Publication year - 2003
Publication title -
physica status solidi (b)
Language(s) - English
Resource type - Journals
SCImago Journal Rank - 0.51
H-Index - 109
eISSN - 1521-3951
pISSN - 0370-1972
DOI - 10.1002/pssb.200301622
Subject(s) - auger effect , atmospheric temperature range , auger , semiconductor , optoelectronics , materials science , laser , recombination , range (aeronautics) , atomic physics , spontaneous emission , chemistry , optics , physics , composite material , gene , biochemistry , meteorology
We have analysed experimentally the temperature and pressure dependence of 980 nm high‐power GaAs/AlGaAs/InGaAs semiconductor lasers in the temperature ( T ) range 80–350 K. Measurements of the threshold current and spontaneous emission allow us to study the underlying recombination occurring in the devices.
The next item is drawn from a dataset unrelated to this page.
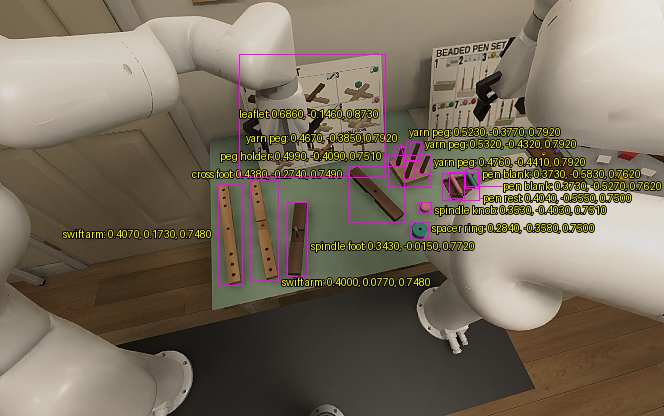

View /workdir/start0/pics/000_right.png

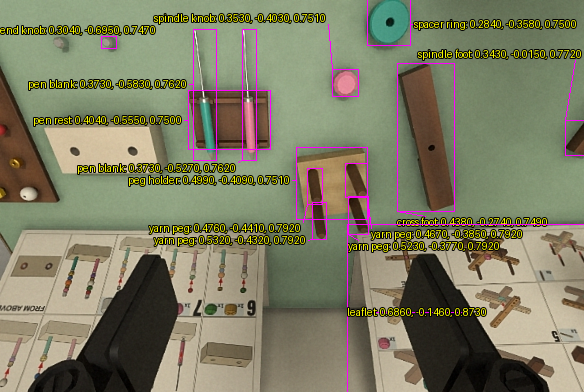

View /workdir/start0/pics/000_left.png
We observe that up to ≈250 K the dominant recombination mechanism is radiative ( J th ∝ T ). Above this temperature there is a super‐linear increase in threshold current and a resulting decrease in the characteristic temperature, T 0 (≈130 K at room temperature). Pressure measurements at room temperature allow us to differentiate between possible recombination processes. They show that leakage into the X minima accounts for only 0.1% of the total threshold current at atmospheric pressure and room temperature. We therefore conclude that Auger recombination is the cause of the super‐linear increase in threshold current over the normal temperature range of operation.